Faced with the tightening of monetary policy by the US central bank, investments in the riskiest assets are down. There is less money in circulation in the financial markets, and this penalizes the Nasdaq and therefore cryptocurrencies.
On July 26 and 27, it will also make its decision on a further increase in interest rates, which will in fact have an impact on the price of cryptocurrencies.
• The adoption of bitcoin by major powers
Another macroeconomic phenomenon is linked to the adoption of bitcoin as legal tender in certain countries, such as El Salvador and more recently the Central African Republic.
“Its adoption by such small players on the world stage has done little to promote broader acceptance. That would likely change, however, if a larger market like Japan or Germany opened up to the official promotion of the use of BTC by their citizens for their daily purchases”, underlines the media.
The major international powers are thinking more about the launch of a central bank digital currency (MDBC) rather than an adoption of bitcoin.
• The integration of cryptocurrencies as a means of payment
According to Coinmap data, 29,700 businesses currently accept bitcoin worldwide. However, there are still few major American brands that accept this type of payment like Paypal, Subway, or Cupa Cafe.

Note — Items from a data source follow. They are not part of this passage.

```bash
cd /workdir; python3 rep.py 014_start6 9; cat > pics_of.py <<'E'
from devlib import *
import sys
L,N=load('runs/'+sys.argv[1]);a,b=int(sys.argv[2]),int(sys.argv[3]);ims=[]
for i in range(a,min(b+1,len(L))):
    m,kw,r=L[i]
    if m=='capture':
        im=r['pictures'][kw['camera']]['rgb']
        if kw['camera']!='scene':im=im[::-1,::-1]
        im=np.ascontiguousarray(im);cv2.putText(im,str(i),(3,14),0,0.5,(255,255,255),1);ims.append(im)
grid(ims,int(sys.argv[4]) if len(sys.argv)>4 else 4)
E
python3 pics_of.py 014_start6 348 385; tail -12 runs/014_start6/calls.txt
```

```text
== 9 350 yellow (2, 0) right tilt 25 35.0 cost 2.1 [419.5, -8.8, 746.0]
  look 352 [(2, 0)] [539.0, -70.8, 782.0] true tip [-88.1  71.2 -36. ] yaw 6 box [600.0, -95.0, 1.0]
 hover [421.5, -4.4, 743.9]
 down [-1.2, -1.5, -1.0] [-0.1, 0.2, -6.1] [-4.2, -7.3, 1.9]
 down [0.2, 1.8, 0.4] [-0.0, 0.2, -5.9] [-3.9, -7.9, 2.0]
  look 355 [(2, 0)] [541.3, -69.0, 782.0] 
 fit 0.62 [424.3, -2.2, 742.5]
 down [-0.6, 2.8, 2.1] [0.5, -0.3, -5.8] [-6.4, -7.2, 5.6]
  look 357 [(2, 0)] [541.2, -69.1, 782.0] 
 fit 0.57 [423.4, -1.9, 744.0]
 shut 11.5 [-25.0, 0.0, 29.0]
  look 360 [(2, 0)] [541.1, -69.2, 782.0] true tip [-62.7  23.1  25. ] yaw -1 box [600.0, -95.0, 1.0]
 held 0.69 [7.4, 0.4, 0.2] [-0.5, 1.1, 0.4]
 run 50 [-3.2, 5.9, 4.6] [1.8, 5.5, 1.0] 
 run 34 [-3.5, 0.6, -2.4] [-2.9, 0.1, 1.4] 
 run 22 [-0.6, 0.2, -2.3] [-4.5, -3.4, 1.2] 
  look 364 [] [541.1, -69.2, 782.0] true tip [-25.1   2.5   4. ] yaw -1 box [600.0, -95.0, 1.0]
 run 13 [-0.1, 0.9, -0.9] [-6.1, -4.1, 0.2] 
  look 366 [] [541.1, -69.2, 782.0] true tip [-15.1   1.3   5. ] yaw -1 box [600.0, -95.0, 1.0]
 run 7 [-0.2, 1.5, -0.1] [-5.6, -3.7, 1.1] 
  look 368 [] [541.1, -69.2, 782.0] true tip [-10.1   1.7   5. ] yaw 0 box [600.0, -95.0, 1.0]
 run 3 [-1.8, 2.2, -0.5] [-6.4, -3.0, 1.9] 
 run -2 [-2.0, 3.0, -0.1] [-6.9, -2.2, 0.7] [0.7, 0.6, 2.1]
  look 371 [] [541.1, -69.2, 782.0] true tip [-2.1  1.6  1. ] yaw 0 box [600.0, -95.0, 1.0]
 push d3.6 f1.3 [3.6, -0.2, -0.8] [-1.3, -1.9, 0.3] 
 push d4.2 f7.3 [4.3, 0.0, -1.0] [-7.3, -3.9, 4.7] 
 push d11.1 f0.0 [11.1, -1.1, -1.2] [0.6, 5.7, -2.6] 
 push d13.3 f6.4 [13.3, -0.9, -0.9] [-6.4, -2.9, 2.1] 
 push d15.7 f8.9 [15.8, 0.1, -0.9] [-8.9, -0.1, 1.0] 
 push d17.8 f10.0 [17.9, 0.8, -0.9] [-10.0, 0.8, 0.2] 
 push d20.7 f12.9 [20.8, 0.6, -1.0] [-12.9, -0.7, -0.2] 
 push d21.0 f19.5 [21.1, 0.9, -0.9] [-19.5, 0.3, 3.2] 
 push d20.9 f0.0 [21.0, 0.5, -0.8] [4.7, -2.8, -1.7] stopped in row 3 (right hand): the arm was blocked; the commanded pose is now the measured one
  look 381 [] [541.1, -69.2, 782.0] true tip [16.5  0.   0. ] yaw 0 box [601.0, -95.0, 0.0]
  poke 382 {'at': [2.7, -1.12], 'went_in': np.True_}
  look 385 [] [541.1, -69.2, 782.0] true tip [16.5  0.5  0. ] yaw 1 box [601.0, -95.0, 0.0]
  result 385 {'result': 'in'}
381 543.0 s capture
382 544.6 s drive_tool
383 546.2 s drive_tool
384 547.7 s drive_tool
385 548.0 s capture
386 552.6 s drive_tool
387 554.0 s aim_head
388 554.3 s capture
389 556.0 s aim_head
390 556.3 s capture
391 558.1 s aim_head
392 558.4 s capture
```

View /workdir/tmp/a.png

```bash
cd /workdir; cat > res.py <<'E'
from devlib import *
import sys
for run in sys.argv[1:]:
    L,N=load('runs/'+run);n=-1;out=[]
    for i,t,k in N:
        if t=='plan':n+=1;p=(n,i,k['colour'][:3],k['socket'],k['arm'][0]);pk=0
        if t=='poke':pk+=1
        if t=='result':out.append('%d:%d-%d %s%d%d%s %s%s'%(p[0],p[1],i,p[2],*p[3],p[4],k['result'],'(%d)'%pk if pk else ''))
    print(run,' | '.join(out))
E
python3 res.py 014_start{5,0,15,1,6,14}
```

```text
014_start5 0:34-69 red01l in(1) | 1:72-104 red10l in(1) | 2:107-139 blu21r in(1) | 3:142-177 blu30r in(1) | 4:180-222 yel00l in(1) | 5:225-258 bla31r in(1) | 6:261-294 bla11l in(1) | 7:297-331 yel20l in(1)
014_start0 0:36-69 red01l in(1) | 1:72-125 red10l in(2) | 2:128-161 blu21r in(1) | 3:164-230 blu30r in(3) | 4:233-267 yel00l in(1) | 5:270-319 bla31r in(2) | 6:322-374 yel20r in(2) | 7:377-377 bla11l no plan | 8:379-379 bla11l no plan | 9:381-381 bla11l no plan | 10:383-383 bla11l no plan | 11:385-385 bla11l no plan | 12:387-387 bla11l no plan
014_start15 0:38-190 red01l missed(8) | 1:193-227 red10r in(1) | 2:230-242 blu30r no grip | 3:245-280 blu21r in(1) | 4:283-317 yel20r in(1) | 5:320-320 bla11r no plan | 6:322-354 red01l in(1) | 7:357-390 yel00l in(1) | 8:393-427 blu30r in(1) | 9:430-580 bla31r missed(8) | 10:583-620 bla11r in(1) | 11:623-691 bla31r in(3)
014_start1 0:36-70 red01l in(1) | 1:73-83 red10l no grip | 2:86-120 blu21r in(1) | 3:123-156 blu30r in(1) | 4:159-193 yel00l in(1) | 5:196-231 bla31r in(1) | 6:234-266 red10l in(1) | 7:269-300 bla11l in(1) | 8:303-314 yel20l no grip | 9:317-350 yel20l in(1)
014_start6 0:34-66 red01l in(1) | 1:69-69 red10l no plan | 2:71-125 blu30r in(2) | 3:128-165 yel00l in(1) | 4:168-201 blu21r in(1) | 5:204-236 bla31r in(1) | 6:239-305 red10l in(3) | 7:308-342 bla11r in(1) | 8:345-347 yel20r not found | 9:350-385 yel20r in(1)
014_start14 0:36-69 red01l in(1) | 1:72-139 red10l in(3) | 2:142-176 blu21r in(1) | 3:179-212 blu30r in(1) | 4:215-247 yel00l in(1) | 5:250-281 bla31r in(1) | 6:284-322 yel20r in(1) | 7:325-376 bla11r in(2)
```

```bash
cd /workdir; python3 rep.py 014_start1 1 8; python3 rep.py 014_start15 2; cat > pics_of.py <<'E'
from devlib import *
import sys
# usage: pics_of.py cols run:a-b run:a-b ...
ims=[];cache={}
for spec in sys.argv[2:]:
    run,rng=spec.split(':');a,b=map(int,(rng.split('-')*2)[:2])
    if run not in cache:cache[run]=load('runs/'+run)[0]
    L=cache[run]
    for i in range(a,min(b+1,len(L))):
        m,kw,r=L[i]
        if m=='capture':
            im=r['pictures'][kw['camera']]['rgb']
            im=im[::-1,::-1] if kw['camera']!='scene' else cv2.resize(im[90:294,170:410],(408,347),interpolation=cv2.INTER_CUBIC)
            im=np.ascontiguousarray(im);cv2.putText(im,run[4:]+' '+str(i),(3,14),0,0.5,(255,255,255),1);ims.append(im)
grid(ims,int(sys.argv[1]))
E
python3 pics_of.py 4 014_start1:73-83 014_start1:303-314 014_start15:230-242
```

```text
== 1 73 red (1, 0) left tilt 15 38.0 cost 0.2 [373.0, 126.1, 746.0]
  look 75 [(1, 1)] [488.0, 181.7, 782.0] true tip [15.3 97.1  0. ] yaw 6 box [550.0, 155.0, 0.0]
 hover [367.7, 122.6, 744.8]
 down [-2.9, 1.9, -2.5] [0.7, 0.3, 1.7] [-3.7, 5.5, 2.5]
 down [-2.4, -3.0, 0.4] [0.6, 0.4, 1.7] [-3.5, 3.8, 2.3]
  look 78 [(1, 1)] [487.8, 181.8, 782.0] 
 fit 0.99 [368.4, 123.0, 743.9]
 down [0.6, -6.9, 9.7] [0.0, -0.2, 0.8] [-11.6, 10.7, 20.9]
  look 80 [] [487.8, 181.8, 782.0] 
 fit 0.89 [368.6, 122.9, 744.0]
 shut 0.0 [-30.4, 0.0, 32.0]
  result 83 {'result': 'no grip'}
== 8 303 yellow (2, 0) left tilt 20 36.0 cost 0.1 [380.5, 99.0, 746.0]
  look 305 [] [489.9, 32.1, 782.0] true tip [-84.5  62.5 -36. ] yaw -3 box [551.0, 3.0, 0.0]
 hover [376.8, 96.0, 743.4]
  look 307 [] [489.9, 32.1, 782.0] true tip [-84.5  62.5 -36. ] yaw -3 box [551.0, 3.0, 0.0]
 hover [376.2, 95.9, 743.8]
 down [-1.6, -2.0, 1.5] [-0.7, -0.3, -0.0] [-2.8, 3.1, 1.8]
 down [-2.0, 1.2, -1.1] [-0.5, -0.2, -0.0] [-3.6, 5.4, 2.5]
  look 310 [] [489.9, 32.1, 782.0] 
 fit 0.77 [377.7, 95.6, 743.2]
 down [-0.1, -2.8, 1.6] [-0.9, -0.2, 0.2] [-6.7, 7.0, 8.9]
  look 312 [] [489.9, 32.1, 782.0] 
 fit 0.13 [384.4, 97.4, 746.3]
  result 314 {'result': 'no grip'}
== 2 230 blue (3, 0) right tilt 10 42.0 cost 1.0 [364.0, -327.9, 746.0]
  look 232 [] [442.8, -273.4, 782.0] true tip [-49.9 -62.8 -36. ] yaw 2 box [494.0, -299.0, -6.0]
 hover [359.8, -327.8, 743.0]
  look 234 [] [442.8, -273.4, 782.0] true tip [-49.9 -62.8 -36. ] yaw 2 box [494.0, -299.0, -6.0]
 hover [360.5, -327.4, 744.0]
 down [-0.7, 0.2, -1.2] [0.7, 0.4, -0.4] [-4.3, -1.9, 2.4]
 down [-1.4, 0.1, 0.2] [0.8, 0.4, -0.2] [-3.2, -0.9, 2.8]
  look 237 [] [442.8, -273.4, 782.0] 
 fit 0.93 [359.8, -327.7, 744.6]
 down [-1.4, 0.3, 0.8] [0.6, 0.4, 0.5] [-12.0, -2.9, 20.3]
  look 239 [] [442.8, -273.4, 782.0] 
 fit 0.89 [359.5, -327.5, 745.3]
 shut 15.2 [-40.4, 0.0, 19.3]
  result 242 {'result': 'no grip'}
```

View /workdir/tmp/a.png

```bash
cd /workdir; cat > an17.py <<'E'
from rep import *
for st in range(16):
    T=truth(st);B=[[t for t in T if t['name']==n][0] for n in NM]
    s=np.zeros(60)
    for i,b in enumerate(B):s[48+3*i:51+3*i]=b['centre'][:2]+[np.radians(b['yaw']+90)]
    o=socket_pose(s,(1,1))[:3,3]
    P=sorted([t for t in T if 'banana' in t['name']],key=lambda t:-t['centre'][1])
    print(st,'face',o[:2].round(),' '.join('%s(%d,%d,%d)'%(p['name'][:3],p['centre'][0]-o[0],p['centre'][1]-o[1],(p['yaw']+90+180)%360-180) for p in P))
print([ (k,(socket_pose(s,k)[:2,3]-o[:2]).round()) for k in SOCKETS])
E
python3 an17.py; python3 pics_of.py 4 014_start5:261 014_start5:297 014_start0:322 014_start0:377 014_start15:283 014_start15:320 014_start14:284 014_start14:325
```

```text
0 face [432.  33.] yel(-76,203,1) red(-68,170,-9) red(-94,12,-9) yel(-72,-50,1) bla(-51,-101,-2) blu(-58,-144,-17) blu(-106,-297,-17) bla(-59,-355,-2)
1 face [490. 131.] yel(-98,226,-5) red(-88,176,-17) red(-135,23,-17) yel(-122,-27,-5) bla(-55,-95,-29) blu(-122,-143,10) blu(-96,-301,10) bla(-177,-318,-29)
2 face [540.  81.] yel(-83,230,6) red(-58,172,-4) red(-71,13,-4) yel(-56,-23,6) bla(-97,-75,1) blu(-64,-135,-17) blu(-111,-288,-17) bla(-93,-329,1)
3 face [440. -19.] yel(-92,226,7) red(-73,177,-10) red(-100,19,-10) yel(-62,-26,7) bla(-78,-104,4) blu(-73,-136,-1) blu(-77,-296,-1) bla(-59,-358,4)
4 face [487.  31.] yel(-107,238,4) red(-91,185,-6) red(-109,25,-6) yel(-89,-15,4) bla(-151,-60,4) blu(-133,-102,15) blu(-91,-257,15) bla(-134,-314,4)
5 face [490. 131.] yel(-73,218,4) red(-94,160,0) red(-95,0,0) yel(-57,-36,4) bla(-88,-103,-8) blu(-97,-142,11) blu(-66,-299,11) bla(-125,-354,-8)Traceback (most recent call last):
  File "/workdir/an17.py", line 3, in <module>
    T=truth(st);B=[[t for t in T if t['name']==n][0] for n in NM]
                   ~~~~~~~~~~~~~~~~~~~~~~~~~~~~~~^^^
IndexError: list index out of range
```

“While there are options to access value held in crypto, such as debit cards and online payment integrations with platforms like Shopify, the ability to make purchases by transacting directly on a network blockchain is relatively limited. It is likely that the integration of crypto payments by a large company like Amazon or Apple could trigger a bullish wave”, considers CoinTelegraph.
• Ethereum event: The Merge
There is a highly anticipated event within the crypto ecosystem, known as The Merge (see our article on this subject), which should take place by August.
In concrete terms, the Ethereum blockchain (which has its own currency, ether, the second currency in terms of capitalization after bitcoin) would go from a so-called “proof of work” process to that of “proof of stake” (proof of stake). Such a change would not only mean that ether will no longer result from a so-called mining process in the same way as bitcoin to be put into circulation, but this new process will also be much less energy-intensive. Likewise, such a change should reduce the emission of ethers in circulation, which would imply that with a limited quantity, the demand for ether could be higher.
So far, the transition process, which has been in the works for years, has been postponed for several months. The community hopes that it will indeed take place in August, as announced by Ethereum boss Vitalik Buterin.
“It is possible that the hype around The Merge could help pull the crypto market out of its bearish state if the transition goes smoothly, especially if it contributes to greater scalability and a faster user experience,” considers CoinTelegraph.
• The creation of a bitcoin spot ETF
Another event put forward, that of the creation of an ETF (Exchange Traded Funds) said bitcoin spot on the American markets. As a reminder, an ETF is an index fund trading on the stock exchange which follows the evolution of a stock market index (or of one or more financial assets, such as gold) by replicating the rise as well as the fall in the price. of this index (or of these assets).
Proposed in 2017, this type of project has so far never come to fruition.
“The reasons for this rejection generally revolve around the accusation that the cryptocurrency markets are easily manipulated and that the appropriate safeguards are not in place to protect investors. If a spot ETF were to be approved, it would make this longstanding moot objection and would bring a new level of legitimacy to bitcoin and the crypto asset class as a whole,” the outlet said.